The 19th Century: Self-Expression

The French Academy of Fine Arts enjoyed special favors from the French government, and because of this connection it became part of the establishment (dominant institutions). During the 19th century artists in France fought against these institutions. In the early 19th century artists of the romantic movement (Romanticism), such as Eugène Delacroix, emphasized passionate expression. They often chose subjects that criticized the government, although their method of painting generally followed academic principles of composition and technique.

At mid-century Gustave Courbet and other French artists promoted their individuality: They not only chose subjects that the government might see as offensive, but also used techniques and compositions that went against academic teaching. Starting in the 1860s Édouard Manet and the painters who became known as impressionists (see Impressionism) broke away from the Academy and established alternatives to government-sponsored exhibitions and competitions. These alternatives eventually evolved into the modern commercial gallery system in which artists provide works to dealers who exhibit and sell the works to any buyer who can afford them.

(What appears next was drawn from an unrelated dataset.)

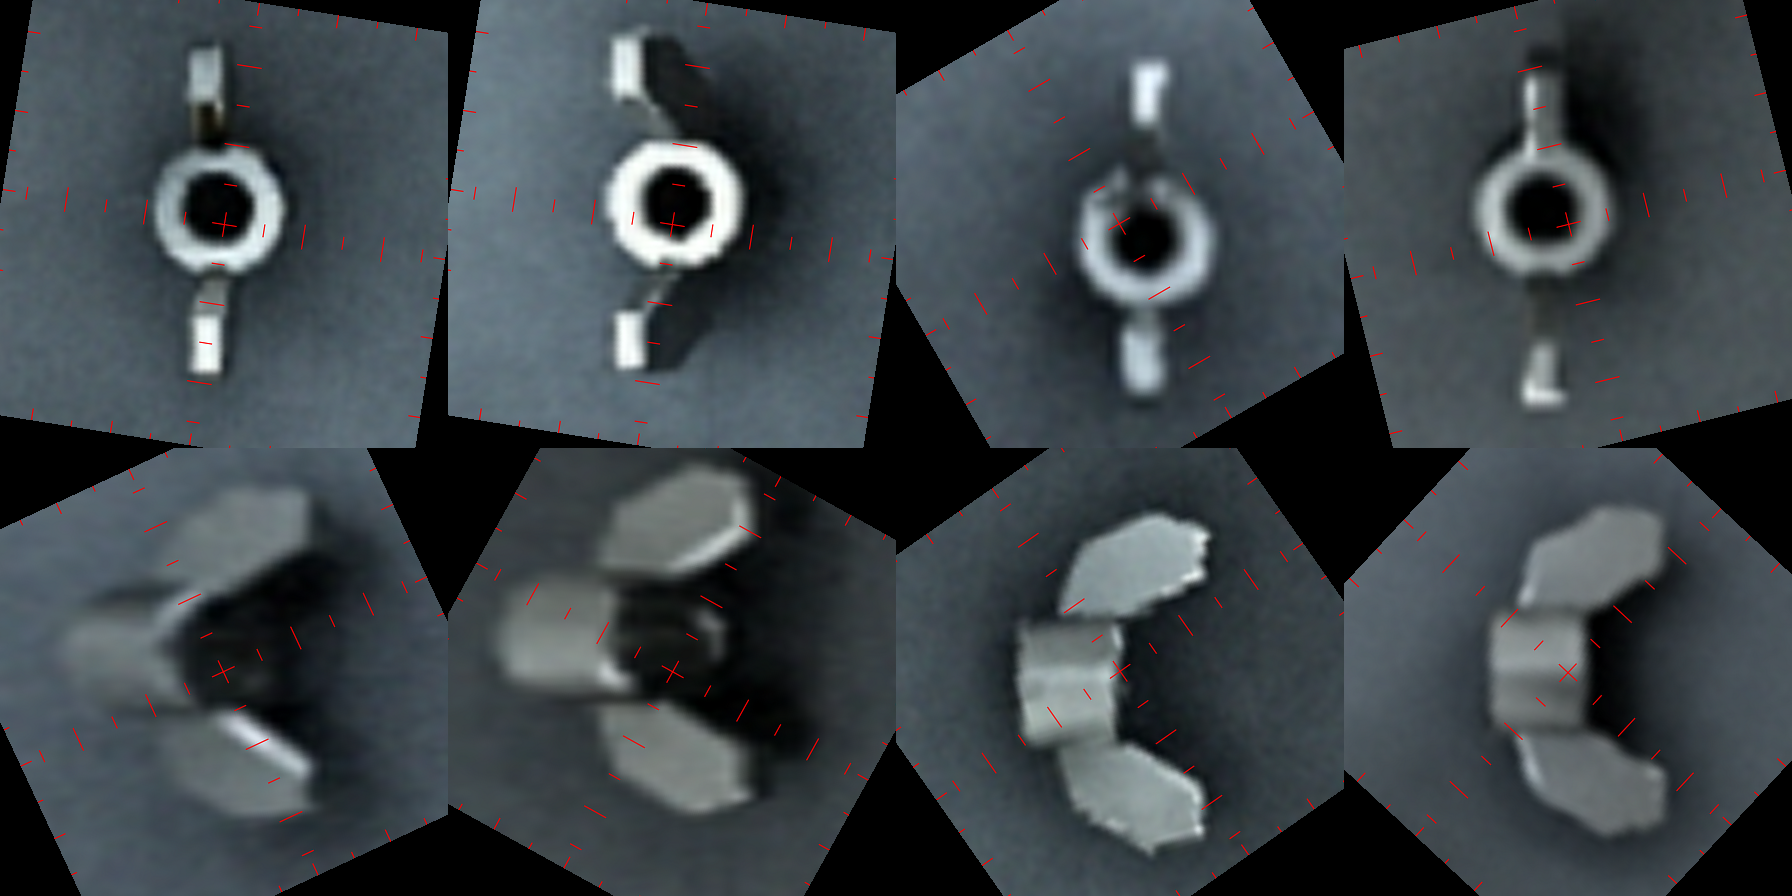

The idea that artists should express their own subjective experience—what they personally feel about a theme or subject—became firmly established in the 19th century. Already in the 18th century some artists had reacted against the lack of feeling in most of the art of their time. The romantic movement continued this antiestablishment trend through its emphasis on passion, imagination, and escape from reality. Around the middle of the 19th century artists of the realist tradition (see Realism) reacted against the subjective expression of romanticism and demanded a return to depicting the actual appearance of things. This response led in the 1860s and 1870s to efforts by the impressionists to record light and color as we see them. Their interest in light and color provided a way for artists of the next generation to express what they felt—not what they saw—through even purer (unmixed), bolder colors (see Postimpressionism). The idea that art should be a form of self-expression has remained an important part of our definition of art to this day.

F

The 20th and 21st Centuries: New Media, New Art Forms

In the 20th and 21st centuries many trends have developed, including some that seek to destroy our definitions of art. Artists of the dada movement, which flourished in the early 20th century, created works and sponsored events that pointed out the absurdity of all definitions. One of the most famous dada works was exhibited in 1917 by French-born artist Marcel Duchamp: a urinal turned on its back, titled “Fountain,” and signed with a fictitious name (R. Mutt) that plays on the urinal manufacturer’s name (J. R. Mott) rather than Duchamp’s own name. Pop artists revived the dada spirit during the 1960s, with Jasper Johns’s painted flags and Andy Warhol’s painted soup can labels.



Contemporary artists, aware of earlier traditions, can choose to work in traditional media (including painting, sculpture, printmaking, and now photography), combine media (collage and assemblage), or avoid the traditional categories entirely. For example, some artists create so-called environments that we can walk around or through. Others, such as Bulgarian-born Christo and American Robert Smithson, have rearranged the natural landscape in ways that cannot really be called architecture, landscape architecture, or sculpture. Art critics have coined the terms land art and earthworks for such endeavors. Still other artists have focused attention on the monetary value we give to what we call art, by creating works that cannot be sold, as some conceptual artists did in the last decades of the 20th century (see Conceptual Art). Artists today can ignore the line that the academies drew to separate fine art from craft, or they can affirm essential differences between one art form and another according to their beliefs.

IV

Art in Non-Western Societies

The definitions and developments in the Historical Views of Art section of this article apply to the Western tradition—the visual arts of western Europe and the Americas after European settlement. Yet every human culture has its own tradition of art, as rich and complex as the Western tradition. At many times in the past, non-Western art has influenced European artists, and at times this influence has changed the course of Western art. Pablo Picasso’s fascination with African sculpture in the early 20th century, for example, contributed to a simplification of form in 20th-century art. Only since the 1970s, however, have textbooks presented non-Western traditions to beginning art history students while mainstream museum exhibitions have exposed the general public to these works.

A

Other Purposes

While the study of world art can broaden our way of thinking about art in general, it can also present difficulties to those trained in the Western tradition. First, Westerners tend to impose Western categories and Western values on the art of other cultures. African masks, for example, have been admired for at least a century by Western collectors, who see them as forms of sculpture to be hung on walls and admired for their powerful abstract qualities. But in an African society, masks are only one part of a ritual dance, which involves elaborately costumed performers who take on specific roles that dramatize important social interactions. For these societies the mask has value and symbolic meaning only while it is used in the dance. The mask has no special distinction as a sculpture, while the ritual dance does not distinguish between the visual arts, dance, music, and theater within it.

B

Other Values

Even when the art of a non-Western culture seems quite similar to Western art, aspects of it may be valued quite differently. For example, during the Northern Song period in China (960-1126), respected artists with individual styles made brush paintings of landscapes and other subjects comparable to those found in Western art. Western viewers might note differences in brushwork or in the illusion of three-dimensional space in the Chinese works but would tend to overlook other differences that have no counterpart in the Western tradition. Yet in Chinese art, individual strokes of ink themselves conveyed meaning and were not simply a way to represent the subject, as in Western art.

Artists in China were carefully trained to form a variety of strokes, a skill very close to the art of calligraphy. This skill points to another fundamental difference between Chinese art and Western art: Chinese writings about art set calligraphy above all other art forms, rather than painting (as Westerners think of it), sculpture, and architecture. Chinese artists even thought of the inkstone on which they prepared their inks as an art object in itself, whereas Western painters give little thought to how their tubes of paint or palettes look.